И… с нежностью и болью стал вспоминать своих коллег по несчастью. О других людях почему-то не вспоминал. За весь день я не написал ни строчки.
Жизнь постепенно налаживалась, я забывал о тяжелых днях, проведенных в больнице, работал, много читал.
Наташа забеременела, и мы ждали девочку Настю, почему-то были уверены, что родится именно дочка. Имя ей придумали сразу – Настюшка.
Я наклонял голову к животу Наташи и слышал, как там шевелится маленький ребеночек.
– Брыкается! – радостно говорил я.
– Точно, брыкается, – соглашалась умиротворенная, красивая, как большинство беременных женщин, Наташа.
На семейном совете мы решили с Наташей, что сразу после родов будем переезжать в Москву, где нас ждали мои родители. В армию меня уже взять не могли. По статье 8Б (невроз) служить не берут. А в школе перспектив никаких больше не было.
Перед отъездом в Москву Эмма Ивановна (святая женщина!) купила мне за полторы тысячи рублей («Жигули» стоили семь) путевку в круиз по Средиземноморью.

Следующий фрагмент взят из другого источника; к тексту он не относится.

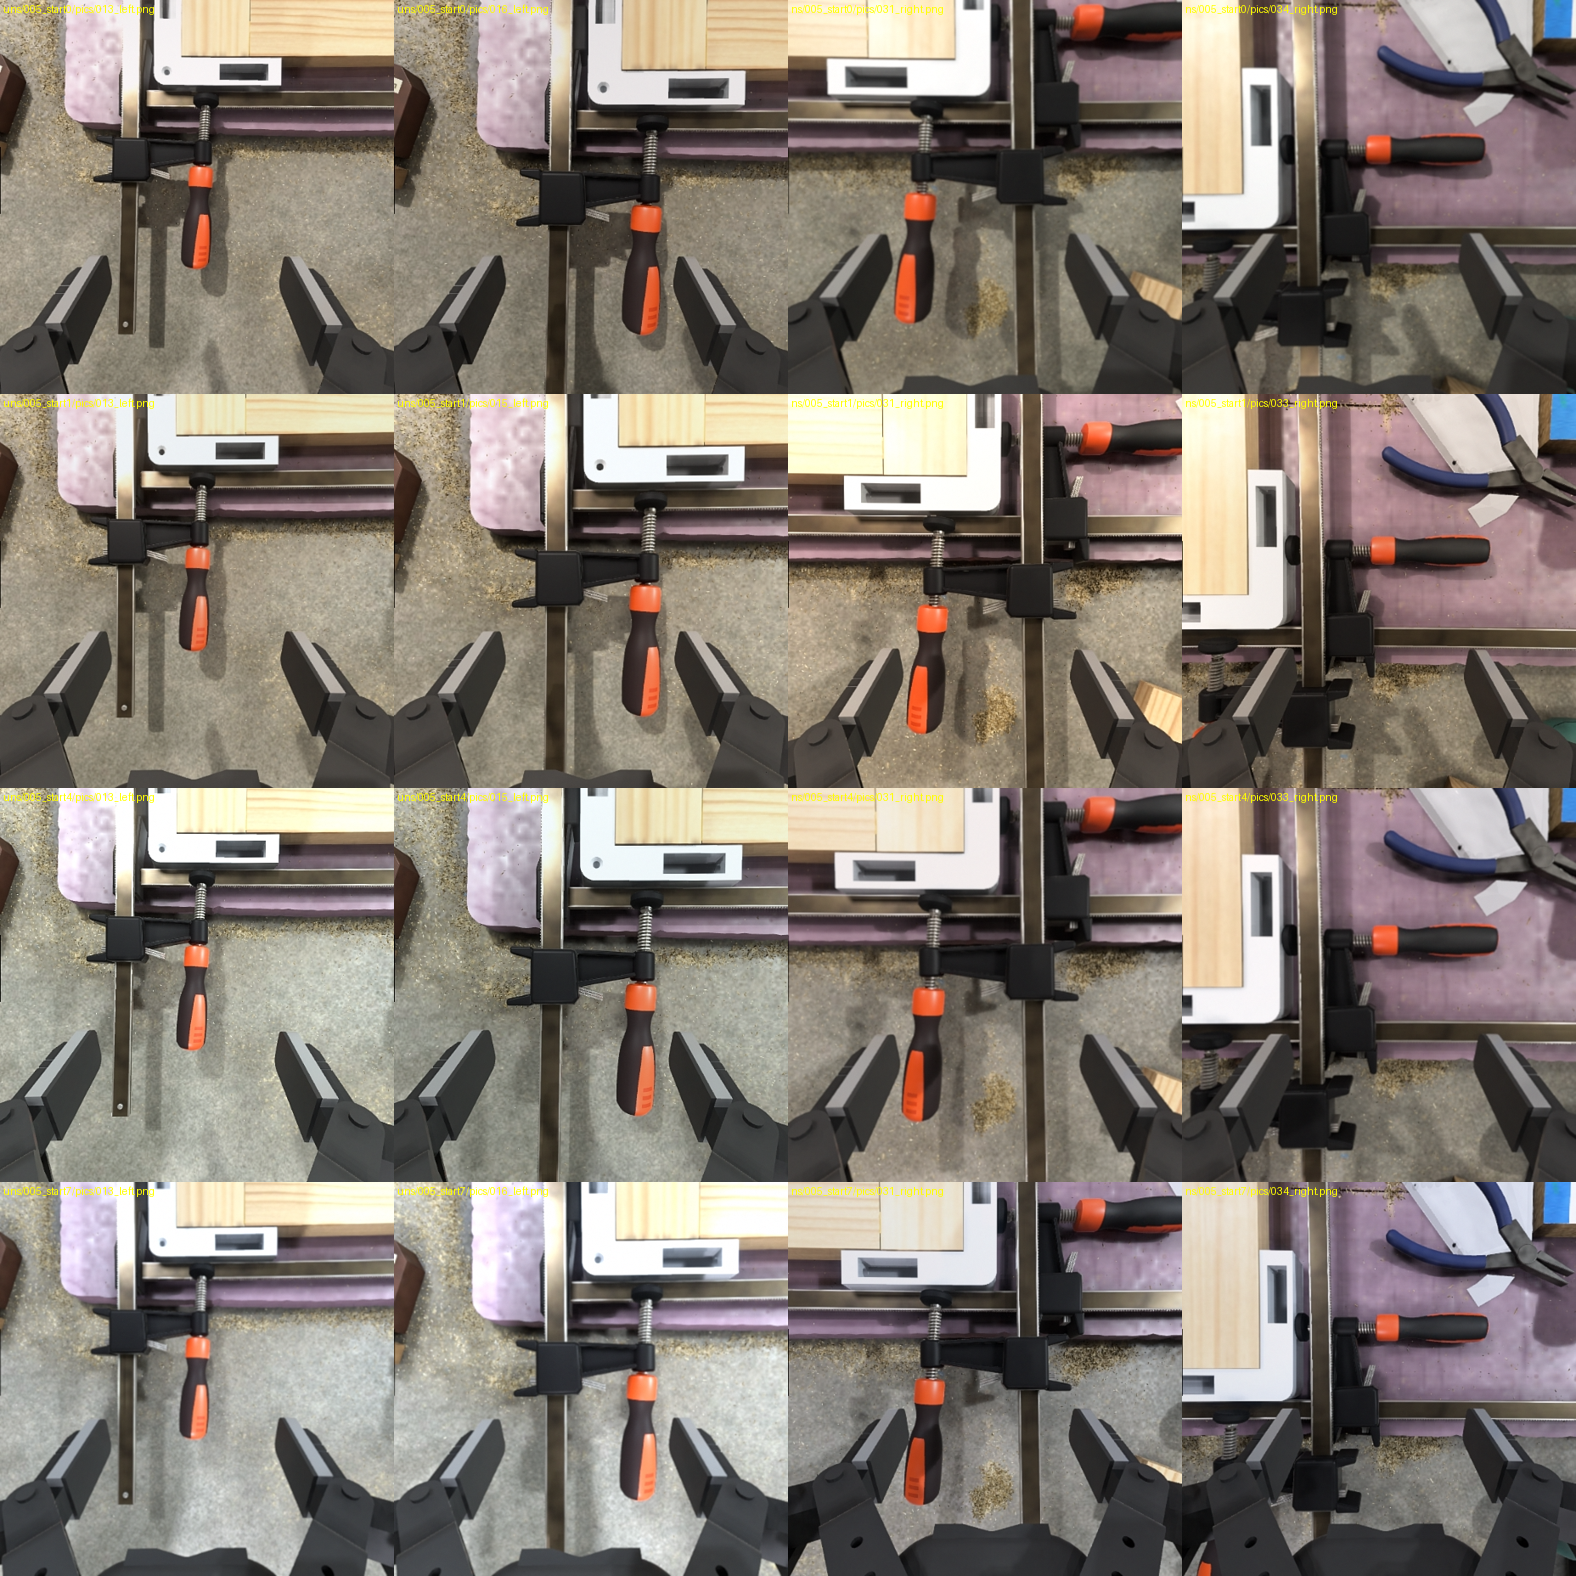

Наташа по известным причинам поехать не могла.
Перед поездкой нужно было пройти собеседование у второго секретаря горкома партии Александра Васильевича Шелковникова.
Он мне задавал вопросы не долго. Аудиенция длилась минуты три.
– Я читал ваши заметки о школе в «Трудной нови», – сказал Александр Васильевич. – Уверен, что вы сможете высоко пронести звание советского человека за границей.